The goal is to help people remember to take their pills; something that many have trouble with. But, the company that makes the pill, Otsuka Pharmaceutical Co., is experiencing some backlash from critics who are suspicious because the drug it is combined with treats mental illness.

“The product is approved for the treatment of schizophrenia, acute treatment of manic and mixed episodes associated with bipolar I disorder, and for use as an add-on treatment for depression in adults,” the FDA said in a statement.

Known as the first ever digital medicine system, it is called “Abilify Mycite”.

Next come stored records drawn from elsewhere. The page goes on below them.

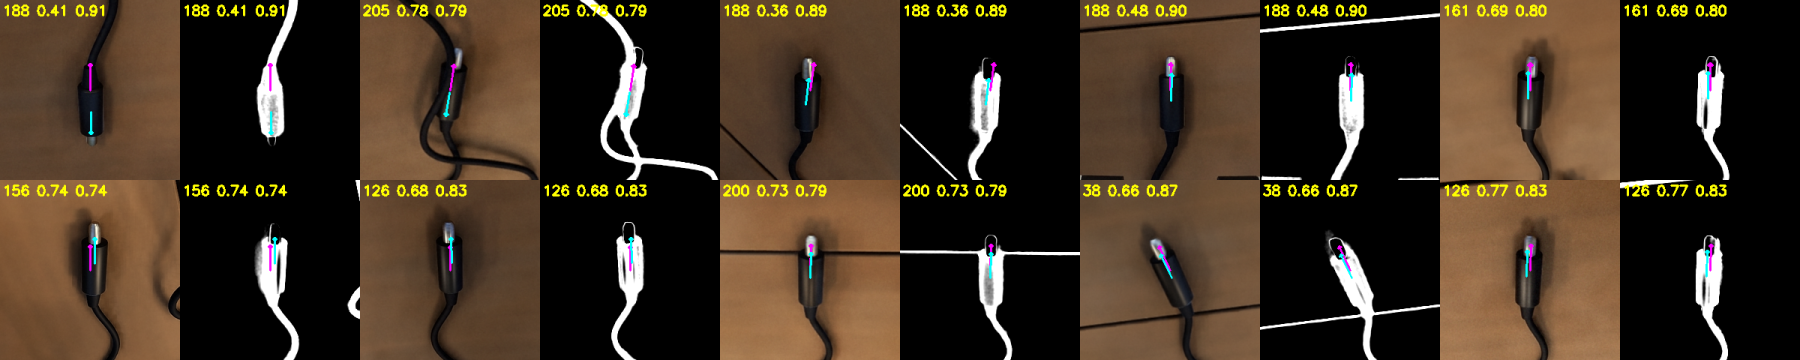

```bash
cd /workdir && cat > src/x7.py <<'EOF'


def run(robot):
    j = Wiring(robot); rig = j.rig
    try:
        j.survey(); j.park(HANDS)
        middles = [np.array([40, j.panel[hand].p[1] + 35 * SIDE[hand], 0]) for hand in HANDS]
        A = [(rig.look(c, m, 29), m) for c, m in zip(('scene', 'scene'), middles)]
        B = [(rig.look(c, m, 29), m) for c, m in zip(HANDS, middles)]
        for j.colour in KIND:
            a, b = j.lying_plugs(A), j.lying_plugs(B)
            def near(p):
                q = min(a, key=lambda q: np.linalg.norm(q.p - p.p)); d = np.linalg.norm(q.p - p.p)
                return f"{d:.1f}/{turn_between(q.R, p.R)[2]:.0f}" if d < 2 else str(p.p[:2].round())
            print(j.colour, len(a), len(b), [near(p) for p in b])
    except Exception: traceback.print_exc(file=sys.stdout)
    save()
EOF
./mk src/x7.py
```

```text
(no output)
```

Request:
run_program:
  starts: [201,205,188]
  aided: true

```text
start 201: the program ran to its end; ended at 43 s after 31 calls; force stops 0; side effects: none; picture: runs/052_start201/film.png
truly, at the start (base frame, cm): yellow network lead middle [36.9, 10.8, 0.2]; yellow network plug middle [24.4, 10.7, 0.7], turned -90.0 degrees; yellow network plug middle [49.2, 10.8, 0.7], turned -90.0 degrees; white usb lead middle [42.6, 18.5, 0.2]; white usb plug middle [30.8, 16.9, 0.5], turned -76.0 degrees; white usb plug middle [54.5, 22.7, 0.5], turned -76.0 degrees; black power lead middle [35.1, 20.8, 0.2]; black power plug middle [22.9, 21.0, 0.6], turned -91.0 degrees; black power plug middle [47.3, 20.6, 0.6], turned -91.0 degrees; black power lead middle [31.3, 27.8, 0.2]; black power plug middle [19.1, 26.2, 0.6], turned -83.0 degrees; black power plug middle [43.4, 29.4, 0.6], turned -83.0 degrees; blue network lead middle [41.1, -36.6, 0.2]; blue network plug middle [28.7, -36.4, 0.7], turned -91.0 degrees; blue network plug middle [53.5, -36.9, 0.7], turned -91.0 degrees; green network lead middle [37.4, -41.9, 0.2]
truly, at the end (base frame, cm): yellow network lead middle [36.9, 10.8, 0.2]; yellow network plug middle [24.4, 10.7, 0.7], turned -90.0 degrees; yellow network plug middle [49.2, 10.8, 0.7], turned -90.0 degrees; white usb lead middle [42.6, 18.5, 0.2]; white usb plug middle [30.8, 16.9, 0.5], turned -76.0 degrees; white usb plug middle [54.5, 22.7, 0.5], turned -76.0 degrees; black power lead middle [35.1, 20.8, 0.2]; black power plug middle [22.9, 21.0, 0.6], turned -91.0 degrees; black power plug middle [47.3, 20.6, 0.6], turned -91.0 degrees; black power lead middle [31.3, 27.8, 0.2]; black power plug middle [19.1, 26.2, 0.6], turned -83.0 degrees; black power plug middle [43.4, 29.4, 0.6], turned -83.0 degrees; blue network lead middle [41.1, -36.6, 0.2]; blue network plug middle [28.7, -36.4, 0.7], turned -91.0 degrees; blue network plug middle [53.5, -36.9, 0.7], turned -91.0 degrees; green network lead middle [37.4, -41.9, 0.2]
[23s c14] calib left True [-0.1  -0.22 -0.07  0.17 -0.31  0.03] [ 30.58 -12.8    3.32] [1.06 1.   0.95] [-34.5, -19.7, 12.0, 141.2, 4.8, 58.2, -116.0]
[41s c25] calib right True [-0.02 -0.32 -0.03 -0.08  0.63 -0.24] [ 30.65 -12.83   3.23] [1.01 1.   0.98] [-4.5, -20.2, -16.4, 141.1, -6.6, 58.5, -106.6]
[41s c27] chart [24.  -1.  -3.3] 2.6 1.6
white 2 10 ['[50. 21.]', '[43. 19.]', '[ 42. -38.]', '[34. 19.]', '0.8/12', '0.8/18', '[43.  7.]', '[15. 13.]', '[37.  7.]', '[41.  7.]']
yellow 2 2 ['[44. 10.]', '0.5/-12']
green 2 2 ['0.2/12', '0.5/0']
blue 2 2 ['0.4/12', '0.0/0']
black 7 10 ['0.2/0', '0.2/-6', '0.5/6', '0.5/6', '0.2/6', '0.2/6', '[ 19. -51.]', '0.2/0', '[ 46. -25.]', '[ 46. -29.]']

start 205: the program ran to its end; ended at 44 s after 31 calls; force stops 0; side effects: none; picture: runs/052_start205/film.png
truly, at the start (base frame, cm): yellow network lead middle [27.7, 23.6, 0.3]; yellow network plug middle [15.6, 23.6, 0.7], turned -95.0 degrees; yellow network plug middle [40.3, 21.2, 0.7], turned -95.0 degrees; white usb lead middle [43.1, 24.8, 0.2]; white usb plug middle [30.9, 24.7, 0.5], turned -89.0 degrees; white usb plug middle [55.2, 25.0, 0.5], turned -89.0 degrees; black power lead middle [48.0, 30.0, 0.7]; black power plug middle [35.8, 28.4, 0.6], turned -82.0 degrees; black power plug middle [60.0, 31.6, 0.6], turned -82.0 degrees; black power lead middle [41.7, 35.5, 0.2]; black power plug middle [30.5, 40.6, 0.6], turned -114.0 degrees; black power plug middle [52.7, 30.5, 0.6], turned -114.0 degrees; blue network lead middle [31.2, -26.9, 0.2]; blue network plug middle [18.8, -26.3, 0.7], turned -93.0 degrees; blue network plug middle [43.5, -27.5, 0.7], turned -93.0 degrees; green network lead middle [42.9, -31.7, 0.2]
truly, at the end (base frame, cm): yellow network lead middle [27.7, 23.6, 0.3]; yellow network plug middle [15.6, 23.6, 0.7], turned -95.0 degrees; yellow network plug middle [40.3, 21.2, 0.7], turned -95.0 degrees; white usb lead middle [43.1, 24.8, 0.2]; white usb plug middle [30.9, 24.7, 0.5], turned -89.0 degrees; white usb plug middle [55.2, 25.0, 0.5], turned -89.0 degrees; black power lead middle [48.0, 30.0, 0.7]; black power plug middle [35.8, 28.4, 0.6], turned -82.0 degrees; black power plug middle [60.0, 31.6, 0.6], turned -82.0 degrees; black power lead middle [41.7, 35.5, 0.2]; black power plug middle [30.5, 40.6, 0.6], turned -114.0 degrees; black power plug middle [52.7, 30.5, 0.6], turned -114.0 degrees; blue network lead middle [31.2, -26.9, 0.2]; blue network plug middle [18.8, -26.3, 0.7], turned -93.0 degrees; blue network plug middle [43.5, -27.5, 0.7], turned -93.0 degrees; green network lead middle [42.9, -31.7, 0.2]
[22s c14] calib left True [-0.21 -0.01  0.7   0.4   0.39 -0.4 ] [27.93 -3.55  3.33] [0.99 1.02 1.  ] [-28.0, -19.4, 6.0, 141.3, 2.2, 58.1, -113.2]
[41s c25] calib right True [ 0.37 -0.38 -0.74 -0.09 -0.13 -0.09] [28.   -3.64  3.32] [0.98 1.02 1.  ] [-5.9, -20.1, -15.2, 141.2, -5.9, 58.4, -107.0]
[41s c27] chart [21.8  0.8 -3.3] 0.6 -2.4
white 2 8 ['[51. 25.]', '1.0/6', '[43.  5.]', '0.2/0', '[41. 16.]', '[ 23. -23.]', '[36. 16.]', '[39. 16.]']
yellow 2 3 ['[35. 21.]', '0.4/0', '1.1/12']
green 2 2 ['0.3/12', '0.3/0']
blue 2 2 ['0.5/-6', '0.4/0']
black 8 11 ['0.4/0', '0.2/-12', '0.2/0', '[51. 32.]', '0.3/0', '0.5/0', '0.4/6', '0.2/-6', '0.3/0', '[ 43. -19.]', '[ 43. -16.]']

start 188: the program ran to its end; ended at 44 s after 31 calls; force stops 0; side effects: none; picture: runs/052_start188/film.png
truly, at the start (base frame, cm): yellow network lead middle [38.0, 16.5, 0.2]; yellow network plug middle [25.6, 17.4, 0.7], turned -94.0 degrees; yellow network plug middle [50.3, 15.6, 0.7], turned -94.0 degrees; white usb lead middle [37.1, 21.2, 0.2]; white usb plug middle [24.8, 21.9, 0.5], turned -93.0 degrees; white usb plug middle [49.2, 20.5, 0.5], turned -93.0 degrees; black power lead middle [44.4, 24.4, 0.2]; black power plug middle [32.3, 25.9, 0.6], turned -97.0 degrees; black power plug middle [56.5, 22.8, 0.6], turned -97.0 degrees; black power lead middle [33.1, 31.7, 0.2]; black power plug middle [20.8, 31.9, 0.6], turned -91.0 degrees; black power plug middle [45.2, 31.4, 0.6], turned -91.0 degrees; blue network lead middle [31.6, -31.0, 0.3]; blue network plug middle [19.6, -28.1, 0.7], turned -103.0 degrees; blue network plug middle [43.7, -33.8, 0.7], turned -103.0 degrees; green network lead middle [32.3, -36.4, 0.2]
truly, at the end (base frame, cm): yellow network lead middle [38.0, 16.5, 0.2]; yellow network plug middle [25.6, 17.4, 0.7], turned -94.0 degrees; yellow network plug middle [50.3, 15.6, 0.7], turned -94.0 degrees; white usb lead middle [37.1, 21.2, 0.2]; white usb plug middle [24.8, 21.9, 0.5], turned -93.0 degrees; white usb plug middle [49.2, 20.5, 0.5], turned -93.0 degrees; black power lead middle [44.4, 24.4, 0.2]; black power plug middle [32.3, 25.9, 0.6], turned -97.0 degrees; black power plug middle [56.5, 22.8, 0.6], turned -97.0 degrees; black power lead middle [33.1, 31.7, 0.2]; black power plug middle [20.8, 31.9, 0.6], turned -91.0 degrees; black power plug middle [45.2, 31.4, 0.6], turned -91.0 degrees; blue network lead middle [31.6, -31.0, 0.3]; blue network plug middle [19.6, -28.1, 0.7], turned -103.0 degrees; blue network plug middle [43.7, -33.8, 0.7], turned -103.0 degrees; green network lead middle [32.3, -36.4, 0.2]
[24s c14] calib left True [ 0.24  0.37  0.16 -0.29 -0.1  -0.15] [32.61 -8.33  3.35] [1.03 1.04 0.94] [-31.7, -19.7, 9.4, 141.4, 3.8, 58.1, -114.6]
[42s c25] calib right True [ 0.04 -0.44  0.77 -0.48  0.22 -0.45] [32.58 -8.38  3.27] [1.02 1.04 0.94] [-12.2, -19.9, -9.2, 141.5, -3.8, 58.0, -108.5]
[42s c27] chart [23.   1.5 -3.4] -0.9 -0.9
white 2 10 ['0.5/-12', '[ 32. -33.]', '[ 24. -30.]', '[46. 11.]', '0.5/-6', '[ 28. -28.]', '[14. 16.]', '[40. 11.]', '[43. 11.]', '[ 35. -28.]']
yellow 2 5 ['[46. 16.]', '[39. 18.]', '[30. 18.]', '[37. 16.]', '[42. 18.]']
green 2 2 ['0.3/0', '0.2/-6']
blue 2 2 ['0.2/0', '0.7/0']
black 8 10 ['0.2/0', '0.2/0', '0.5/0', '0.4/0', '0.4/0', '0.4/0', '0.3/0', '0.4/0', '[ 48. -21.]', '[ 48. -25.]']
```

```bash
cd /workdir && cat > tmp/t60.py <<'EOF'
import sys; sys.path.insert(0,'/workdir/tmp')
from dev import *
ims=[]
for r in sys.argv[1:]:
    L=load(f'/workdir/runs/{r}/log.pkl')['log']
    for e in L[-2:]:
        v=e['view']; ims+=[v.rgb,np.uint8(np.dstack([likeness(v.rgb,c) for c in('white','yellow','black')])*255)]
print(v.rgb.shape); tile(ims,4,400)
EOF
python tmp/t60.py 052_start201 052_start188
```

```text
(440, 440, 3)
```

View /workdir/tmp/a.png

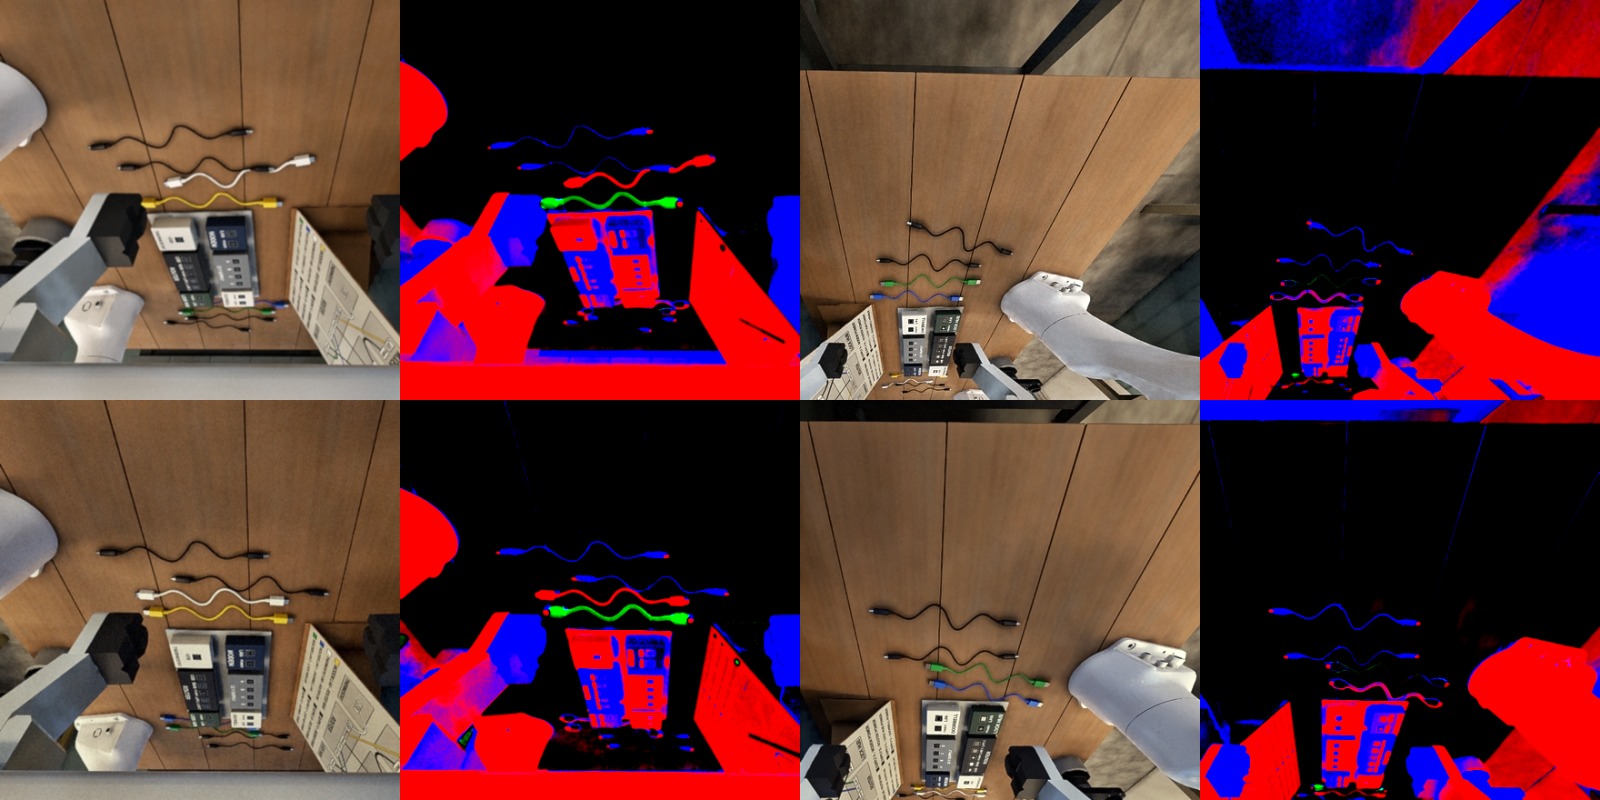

Once the pill reacts with a patients’ stomach acid, it creates an electric signal. The signal is used to send data to doctors and medical professionals through a smartphone app or Bluetooth.

A prescription for the pill requires patients to sign a consent form allowing their data to be shared with their doctors as well as up to four selected friends and family members, NBC News reports. Users also need to wear a patch on their left rib cage that would also be able to transmit information to a smartphone device.

The company says the sensor is the size of a grain of sand and “is made up of ingredients found in food”.

The New York Times notes, however, that patients can block data recipients whenever they choose to, which could cause problems down the road.

People report skipping medications because their prescriptions are expensive. Doctors, on the other hand, think patients stop taking their pills because their conditions don’t cause clear symptoms, such as high blood pressure.

A 2013 study from the New England Journal of Medicine estimated that people not taking all of their pills properly costed the United States around $100 billion and $289 billion a year, and leads to 125,000 deaths annually.